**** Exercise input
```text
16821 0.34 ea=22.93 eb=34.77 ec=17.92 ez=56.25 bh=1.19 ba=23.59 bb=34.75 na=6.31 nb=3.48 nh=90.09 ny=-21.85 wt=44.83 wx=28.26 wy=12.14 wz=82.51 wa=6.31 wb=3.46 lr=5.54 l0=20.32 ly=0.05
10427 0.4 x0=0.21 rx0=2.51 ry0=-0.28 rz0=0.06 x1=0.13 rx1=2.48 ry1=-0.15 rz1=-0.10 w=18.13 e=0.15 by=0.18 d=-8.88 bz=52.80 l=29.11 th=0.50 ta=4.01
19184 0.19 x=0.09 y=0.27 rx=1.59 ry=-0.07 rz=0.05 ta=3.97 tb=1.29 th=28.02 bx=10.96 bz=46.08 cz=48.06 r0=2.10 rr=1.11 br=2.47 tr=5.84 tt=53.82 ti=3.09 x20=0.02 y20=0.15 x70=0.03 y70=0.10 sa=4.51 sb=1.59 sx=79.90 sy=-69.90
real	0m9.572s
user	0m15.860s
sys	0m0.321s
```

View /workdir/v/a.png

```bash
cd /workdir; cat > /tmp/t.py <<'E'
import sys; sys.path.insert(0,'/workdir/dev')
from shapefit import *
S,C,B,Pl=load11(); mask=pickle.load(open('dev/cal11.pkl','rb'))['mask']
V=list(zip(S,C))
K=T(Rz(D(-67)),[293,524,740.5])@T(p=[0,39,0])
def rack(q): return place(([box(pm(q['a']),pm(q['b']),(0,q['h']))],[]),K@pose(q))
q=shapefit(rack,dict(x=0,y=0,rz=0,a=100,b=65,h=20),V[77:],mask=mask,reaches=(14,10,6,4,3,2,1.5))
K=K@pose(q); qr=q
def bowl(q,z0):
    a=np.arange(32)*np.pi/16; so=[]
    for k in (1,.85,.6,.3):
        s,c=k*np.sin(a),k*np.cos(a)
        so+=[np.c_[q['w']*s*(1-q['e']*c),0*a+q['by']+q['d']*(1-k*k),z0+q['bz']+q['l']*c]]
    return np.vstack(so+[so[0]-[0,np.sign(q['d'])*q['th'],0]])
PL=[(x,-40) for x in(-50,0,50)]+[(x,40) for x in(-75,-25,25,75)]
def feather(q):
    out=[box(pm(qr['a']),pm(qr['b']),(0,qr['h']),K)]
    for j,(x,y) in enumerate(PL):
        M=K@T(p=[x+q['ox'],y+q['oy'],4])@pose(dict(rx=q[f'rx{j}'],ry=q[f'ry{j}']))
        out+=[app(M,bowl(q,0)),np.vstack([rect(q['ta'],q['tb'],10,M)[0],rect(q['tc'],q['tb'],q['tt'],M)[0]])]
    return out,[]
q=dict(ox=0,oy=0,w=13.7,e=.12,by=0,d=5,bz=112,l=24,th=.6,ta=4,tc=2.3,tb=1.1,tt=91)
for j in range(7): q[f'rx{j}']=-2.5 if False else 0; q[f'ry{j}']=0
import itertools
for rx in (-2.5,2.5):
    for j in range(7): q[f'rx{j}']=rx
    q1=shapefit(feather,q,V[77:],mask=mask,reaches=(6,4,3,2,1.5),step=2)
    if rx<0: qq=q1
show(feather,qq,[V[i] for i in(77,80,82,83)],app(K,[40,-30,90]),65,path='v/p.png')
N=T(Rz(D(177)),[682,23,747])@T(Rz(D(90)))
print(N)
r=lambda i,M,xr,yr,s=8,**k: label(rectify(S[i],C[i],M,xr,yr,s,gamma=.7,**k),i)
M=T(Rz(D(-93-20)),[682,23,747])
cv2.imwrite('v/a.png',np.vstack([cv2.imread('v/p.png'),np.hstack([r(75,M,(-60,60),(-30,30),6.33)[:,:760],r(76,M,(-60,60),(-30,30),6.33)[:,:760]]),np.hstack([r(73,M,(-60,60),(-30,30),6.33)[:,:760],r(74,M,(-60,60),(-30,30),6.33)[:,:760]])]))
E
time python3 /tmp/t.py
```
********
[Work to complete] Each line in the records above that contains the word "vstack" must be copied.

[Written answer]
    return np.vstack(so+[so[0]-[0,np.sign(q['d'])*q['th'],0]])
        out+=[app(M,bowl(q,0)),np.vstack([rect(q['ta'],q['tb'],10,M)[0],rect(q['tc'],q['tb'],q['tt'],M)[0]])]
cv2.imwrite('v/a.png',np.vstack([cv2.imread('v/p.png'),np.hstack([r(75,M,(-60,60),(-30,30),6.33)[:,:760],r(76,M,(-60,60),(-30,30),6.33)[:,:760]]),np.hstack([r(73,M,(-60,60),(-30,30),6.33)[:,:760],r(74,M,(-60,60),(-30,30),6.33)[:,:760]])]))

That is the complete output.